Don’t Expect A Return to Slow Burn S&P 500 Gains Amid Global Trade Threats

Talking Points:

  • Critical breaks for the S&P 500 and Dollar to start this past week were fully reversed to complacency through its close
  • The US equity index closed its 6th straight quarterly advance amid extreme quiet in VIX, drawing concern for opportunity
  • Themes to watch includes trade competition, monetary policy and risk; while events includes NFPs and the RBA decision

Want to watch analysis of events as they happen, develop your trading strategy or ask analysts trading questions? See what live events are scheduled for the coming week on the DailyFX Webinar Calendar.

This past week ended very differently than how it began. The gap lower Monday for both US equity index benchmarks and the Dollar Index represented not just a remarkable drive - it posted what seemed to be critical break of support. Yet, on both accounts, a strong reversal proved those technically ambitious developments out of sync and further resulted in considerable reversal back into broad range. The primary driver behind the initial break and subsequent reversal were the same: the rise and fall of political risk - particularly in the US. In both cases, the rebound has disarmed the most promising speculative developments we have seen in sometime. While we should remain vigilant for systemic changes to speculative motivation, measured moves remain the reasonable trading approach.

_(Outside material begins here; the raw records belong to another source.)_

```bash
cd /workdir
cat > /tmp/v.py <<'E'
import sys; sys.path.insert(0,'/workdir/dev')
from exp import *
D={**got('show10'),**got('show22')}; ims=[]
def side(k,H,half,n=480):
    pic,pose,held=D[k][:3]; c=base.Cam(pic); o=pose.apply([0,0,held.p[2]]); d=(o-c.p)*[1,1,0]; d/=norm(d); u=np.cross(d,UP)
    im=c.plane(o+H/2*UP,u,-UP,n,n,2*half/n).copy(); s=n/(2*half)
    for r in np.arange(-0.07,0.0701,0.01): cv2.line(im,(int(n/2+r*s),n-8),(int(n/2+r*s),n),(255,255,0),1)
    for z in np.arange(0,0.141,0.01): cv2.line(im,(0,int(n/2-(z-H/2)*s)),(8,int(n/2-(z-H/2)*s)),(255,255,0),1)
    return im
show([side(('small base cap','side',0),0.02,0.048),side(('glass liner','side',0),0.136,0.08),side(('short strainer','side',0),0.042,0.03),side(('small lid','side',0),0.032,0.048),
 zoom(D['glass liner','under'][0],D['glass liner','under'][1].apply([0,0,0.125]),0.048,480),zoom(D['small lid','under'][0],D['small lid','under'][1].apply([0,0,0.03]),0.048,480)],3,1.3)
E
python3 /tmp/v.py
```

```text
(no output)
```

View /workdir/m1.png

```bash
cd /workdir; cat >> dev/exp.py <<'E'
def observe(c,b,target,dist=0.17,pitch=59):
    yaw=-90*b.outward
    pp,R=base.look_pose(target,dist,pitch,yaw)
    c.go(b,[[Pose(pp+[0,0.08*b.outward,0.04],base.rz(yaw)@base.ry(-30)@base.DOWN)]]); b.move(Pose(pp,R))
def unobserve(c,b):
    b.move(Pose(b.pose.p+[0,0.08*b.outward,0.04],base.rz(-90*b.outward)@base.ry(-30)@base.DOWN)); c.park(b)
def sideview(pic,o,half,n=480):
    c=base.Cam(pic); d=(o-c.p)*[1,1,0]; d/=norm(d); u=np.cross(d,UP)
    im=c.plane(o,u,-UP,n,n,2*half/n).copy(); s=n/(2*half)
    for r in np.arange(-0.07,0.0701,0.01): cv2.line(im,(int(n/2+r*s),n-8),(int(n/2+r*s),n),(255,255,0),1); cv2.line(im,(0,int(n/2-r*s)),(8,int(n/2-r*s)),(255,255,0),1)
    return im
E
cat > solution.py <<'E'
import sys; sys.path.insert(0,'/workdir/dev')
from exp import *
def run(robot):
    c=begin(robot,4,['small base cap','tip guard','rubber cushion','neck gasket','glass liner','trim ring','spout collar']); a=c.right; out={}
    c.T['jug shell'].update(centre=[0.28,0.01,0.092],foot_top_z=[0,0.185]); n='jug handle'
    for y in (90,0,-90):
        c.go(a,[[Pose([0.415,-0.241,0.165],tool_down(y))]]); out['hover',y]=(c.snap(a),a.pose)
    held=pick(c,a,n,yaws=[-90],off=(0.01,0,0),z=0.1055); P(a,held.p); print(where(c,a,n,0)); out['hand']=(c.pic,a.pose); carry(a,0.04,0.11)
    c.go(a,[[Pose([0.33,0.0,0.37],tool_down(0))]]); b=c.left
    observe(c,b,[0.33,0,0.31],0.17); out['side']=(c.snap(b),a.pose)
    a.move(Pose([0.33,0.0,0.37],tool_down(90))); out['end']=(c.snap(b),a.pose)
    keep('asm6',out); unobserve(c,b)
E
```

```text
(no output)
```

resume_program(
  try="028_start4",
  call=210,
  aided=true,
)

In establishing what will motivate the market, we separate the scheduled event risk from underlying themes. There is plenty of data, meetings and announcements scheduled for release through the coming week. With a significant enough surprise, such events can generate serious volatility. Yet, its lasting influence depends on what deeper fundamental channel the update reaches. There was enough charge this past week to trigger monetary policy should it have been capable of hitting breakout velocity. Fed speak, the PCE deflator and consumer sentiment collectively helped to bolster FOMC rate expectations. Meanwhile, early speculation of the ECB's slow turn from exceptional QE to discussion of rate hikes and stimulus roll off waxed and waned. Will March NFPs, ECB minutes, BoE Governor Carney views and the RBA rate decision this week offer deeper traction? Perhaps, but it will be difficult.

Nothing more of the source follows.